Chapter four is a discussion of civil-military relations in theory. He defines subjective civilian control (where military professionalism is reduced due to co-opting of the military by civilian political groups) and objective civilian control - where military professional thrives as it is far removed from politics. He describes the effect of four ideologies (liberalism, fascism, Marxism, conservatism) on military professionalism and civilian control.

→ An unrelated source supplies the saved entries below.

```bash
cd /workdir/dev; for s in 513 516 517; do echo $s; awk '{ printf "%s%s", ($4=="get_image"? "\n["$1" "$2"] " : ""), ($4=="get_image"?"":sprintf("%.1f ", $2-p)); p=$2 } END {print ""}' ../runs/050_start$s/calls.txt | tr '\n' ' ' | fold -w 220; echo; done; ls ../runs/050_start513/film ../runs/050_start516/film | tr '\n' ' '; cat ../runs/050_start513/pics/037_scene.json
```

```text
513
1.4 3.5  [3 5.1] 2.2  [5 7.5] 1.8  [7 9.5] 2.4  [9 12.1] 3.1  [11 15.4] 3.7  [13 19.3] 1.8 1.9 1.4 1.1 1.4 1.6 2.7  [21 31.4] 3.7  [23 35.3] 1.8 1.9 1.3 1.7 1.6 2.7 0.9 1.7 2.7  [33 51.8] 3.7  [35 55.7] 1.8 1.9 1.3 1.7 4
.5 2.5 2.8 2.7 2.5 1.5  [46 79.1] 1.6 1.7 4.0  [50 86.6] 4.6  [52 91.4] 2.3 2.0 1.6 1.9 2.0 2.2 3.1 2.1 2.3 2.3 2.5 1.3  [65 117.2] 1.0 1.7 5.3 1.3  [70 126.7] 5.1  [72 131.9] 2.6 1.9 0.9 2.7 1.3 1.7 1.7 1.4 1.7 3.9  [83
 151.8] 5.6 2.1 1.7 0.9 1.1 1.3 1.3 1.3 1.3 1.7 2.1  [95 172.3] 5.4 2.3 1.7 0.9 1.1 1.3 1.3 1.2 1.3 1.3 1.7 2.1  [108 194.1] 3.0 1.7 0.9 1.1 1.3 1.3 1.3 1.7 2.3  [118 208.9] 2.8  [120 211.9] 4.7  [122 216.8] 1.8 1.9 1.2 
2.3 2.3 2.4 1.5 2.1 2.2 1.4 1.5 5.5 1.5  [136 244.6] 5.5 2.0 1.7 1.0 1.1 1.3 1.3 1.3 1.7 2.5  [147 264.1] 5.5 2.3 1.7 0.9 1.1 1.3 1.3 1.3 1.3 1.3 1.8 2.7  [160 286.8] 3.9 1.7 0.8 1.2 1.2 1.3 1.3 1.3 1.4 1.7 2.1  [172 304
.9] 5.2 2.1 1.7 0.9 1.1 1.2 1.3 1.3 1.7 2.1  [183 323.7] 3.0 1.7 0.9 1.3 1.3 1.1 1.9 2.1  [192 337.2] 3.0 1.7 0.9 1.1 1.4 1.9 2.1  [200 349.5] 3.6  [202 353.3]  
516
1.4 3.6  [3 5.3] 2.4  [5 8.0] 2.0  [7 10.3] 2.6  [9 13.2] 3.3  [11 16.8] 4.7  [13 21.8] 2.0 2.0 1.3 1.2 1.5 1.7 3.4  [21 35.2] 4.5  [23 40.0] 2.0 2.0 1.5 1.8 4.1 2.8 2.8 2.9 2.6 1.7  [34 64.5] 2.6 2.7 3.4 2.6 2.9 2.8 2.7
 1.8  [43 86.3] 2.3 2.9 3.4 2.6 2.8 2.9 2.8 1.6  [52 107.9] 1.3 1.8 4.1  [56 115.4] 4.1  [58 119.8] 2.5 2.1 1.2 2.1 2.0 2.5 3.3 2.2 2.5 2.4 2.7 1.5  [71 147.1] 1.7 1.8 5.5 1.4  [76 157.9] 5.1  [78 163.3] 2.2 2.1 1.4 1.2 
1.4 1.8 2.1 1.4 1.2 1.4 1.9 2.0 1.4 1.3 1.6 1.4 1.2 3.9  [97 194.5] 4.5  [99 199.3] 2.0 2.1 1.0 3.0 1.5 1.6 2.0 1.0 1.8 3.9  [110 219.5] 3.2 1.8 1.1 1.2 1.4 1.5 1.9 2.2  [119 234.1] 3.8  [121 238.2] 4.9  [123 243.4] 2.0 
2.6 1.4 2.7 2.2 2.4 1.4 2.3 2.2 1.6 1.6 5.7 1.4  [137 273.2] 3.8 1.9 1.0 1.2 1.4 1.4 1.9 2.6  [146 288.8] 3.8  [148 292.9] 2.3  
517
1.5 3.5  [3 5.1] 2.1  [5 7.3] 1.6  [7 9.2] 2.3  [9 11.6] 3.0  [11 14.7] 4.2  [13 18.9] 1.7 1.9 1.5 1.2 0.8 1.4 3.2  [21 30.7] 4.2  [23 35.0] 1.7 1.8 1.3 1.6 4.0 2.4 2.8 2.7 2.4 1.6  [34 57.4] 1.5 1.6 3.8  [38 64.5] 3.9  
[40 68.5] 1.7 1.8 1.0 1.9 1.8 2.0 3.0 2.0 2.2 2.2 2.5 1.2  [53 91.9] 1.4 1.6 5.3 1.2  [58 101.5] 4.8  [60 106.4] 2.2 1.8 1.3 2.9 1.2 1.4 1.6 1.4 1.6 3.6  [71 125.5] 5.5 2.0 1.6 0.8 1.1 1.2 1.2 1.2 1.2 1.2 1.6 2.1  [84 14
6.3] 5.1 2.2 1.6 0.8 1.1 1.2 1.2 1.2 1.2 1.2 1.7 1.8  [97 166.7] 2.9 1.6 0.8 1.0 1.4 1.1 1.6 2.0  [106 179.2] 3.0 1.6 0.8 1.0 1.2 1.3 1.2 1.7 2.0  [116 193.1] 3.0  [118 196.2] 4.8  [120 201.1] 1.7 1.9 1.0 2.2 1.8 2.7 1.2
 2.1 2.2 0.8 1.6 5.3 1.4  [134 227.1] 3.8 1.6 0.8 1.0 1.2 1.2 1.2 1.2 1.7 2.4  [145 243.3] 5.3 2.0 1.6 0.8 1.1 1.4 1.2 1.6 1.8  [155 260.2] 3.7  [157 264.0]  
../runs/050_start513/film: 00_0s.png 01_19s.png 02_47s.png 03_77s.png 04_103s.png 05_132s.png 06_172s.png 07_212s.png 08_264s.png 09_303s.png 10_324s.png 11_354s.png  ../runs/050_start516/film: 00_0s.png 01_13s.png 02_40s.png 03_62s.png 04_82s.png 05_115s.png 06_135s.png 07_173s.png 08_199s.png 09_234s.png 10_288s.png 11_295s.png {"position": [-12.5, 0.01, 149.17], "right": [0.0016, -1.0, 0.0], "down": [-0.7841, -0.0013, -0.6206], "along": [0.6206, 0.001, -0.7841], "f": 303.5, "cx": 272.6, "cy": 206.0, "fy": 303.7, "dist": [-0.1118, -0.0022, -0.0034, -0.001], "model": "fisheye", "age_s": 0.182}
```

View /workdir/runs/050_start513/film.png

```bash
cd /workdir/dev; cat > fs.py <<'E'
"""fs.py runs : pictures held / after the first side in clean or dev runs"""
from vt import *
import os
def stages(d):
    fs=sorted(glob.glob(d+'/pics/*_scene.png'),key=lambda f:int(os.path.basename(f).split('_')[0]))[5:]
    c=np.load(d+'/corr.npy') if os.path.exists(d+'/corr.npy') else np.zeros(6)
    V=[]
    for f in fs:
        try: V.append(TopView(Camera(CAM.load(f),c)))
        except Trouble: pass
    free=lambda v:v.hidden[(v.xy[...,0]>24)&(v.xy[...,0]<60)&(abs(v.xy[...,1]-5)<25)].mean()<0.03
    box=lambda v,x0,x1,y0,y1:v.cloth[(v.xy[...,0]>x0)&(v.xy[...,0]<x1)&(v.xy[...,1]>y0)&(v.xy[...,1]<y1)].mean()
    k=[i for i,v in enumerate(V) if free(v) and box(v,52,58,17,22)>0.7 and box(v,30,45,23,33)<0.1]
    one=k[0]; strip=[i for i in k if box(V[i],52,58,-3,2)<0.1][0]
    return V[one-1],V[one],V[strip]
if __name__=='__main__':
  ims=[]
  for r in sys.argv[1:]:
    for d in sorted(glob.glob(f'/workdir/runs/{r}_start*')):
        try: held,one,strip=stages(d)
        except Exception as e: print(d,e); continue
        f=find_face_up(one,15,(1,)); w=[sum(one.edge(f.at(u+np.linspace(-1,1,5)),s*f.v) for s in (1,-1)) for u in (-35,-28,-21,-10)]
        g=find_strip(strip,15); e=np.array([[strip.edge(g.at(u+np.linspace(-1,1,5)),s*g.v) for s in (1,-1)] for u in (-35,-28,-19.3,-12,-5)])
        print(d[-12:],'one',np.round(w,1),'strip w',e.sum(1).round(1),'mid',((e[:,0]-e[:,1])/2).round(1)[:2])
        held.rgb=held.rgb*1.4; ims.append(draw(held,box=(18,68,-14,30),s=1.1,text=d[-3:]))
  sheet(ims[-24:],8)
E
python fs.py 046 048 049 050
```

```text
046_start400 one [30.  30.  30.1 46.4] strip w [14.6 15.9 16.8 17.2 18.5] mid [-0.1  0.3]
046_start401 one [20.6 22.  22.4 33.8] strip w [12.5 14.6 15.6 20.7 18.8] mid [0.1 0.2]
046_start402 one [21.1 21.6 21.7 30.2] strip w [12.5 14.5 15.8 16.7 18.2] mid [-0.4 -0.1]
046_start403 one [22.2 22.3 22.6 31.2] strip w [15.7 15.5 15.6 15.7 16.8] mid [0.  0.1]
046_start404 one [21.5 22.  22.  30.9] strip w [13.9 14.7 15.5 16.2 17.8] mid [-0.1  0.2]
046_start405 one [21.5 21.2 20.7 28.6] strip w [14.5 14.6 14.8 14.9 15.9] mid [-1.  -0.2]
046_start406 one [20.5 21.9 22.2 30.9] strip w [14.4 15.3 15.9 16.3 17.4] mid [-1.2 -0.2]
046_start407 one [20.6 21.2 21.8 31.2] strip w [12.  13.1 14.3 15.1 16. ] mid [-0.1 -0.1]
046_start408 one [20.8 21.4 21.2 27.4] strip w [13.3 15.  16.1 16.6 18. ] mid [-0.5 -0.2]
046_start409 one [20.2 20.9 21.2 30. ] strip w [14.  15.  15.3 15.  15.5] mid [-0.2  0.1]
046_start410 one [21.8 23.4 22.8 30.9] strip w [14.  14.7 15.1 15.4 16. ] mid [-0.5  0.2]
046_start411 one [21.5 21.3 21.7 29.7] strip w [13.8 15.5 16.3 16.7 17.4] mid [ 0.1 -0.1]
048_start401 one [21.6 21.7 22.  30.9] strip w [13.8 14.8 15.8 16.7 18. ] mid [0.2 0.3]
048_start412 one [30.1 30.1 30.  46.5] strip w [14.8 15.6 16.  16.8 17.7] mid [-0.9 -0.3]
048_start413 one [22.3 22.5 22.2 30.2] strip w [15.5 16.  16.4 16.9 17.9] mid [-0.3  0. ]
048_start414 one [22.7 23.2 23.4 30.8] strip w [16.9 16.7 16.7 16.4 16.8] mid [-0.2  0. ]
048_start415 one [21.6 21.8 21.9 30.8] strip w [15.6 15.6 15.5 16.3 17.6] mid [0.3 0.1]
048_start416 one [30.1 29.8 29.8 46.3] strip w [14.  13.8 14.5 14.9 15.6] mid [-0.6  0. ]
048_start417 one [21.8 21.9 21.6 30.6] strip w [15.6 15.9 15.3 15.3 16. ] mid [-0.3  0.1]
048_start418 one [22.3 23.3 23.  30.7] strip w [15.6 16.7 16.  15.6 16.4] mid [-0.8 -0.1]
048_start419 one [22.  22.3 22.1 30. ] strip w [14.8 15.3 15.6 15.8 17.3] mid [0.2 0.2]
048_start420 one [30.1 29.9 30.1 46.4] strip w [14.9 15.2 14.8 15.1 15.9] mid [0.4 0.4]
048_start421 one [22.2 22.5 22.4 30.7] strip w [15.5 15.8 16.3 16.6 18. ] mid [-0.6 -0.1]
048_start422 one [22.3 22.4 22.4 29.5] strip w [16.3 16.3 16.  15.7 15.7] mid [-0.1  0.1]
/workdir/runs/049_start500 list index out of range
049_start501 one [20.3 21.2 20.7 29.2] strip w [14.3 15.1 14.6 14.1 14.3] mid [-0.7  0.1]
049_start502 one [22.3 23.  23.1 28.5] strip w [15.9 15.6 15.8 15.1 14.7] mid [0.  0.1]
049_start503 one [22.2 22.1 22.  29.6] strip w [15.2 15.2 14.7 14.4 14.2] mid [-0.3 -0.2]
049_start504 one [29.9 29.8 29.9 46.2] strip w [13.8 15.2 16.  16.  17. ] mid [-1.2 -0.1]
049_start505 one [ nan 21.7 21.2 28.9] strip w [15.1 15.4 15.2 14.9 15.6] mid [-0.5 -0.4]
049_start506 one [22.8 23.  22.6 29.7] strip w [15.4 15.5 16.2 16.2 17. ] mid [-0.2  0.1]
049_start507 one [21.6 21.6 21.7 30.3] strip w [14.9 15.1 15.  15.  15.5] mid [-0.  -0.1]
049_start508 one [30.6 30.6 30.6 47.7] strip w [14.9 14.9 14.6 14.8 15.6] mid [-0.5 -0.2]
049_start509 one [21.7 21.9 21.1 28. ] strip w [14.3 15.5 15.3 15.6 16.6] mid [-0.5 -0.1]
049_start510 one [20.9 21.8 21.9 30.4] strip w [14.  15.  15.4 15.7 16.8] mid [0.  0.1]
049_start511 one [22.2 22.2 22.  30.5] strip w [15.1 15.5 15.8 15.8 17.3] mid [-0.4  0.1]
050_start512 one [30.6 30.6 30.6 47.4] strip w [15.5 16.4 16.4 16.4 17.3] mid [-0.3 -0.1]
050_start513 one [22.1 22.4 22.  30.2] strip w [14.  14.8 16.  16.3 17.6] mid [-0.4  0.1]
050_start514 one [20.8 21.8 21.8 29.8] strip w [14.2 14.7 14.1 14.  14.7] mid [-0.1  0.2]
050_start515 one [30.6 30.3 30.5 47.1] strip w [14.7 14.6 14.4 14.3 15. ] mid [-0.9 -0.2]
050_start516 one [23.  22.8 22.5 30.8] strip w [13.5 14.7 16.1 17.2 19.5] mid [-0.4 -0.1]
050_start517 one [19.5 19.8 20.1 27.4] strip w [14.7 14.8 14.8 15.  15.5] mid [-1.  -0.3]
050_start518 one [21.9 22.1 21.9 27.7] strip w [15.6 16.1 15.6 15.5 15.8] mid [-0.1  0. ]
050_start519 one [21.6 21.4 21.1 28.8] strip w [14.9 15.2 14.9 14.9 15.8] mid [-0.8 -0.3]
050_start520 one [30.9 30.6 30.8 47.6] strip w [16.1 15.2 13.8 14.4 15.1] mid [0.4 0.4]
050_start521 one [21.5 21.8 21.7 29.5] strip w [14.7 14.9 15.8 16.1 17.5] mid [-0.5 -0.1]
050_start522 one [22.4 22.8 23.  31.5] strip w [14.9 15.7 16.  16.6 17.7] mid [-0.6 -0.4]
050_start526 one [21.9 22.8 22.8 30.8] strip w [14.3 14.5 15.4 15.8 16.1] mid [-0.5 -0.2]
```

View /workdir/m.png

Chapter five analyzes the military professional in the German and Japanese societies where it became dominant as militarism. He states that, "no country has had a wider variety of experiences in civil-military relations than modern Germany", with its officer corps achieving unmatched "high standards of professionalism" and then being "completely prostituted" under Nazism. He details the varying situations of the imperial, World War I, republican, and Nazi periods. In contrast, "Japanese civil-military relations remained in a single relatively stable pattern from 1868 to 1945" where the "military played a persistently active role in the politics of their country." He argues that "in both countries the disruption of the civil-military balance reflected more basic constitutional disorders" and "that disruption helped undermine the nation's security: distorting the perspective and judgment of soldiers and statesmen."

=== Part II: "Military Power in America: The Historical Experience: 1789–1940" ===

Chapter six describes the military in the traditional liberal American political context in four sections: liberalism and the Constitution as historical constants of American civil-military relations, the prevalence of liberalism in the U.S., the liberal approach to military affairs, and the military hero in liberal politics. He details how "the American liberal approach to military affairs was hostile, static and dominant; the conservative approach of the Federalists and the South sympathetic, constructive and thwarted." The elements of American liberalism which influenced international relations "were (1) its indifference to international affairs, (2) its application of domestic solutions to international affairs, and (3) its search for objectivity in international affairs." He also states that "the United States, by virtue of its noninvolvement in the balance of power was able to pursue foreign policy objectives defined in terms of universal ideals rather than in terms of national interests." He discusses the "hostile image of the military profession" and "liberal military policy". He argues that the non-professional military hero was traditionally welcomed in liberal America while the professional military hero was generally not successful politically.

Chapter seven explains the structure of civil-military relations provided by the conservative U.S. constitution and civil control of the military.

Chapter eight outlines the American military tradition up to the Civil War.

Chapter nine is "The Creation of the American Military Profession". It outlines the contributions of key individuals and institutions and describes the origins of the American military mind.

Chapter ten covers the period 1890 to 1920, including "Neo-Hamiltonism", Alfred Mahan and Leonard Wood.

Chapter eleven covers interwar civil-military relations and the military ethic of the period.

=== Part III: "The Crisis of American Civil-Military Relations 1940–1955" ===

Chapter twelve covers World War II.

Chapter thirteen outlines civil-military relations in the first decade after World War II.

Chapter fourteen is "The Political Roles of the Joint Chiefs."

Chapter fifteen describes the impact of the separation of powers on civil-military relations during the Cold War.

Chapter sixteen analyzes the Cold War structure of the Defense Department in the context of civil-military relations.

Chapter seventeen discusses the challenges faced by the heightened ongoing defense needs of the Cold War versus the tradition of American liberalism and the move "Towards a New Equilibrium" between the two.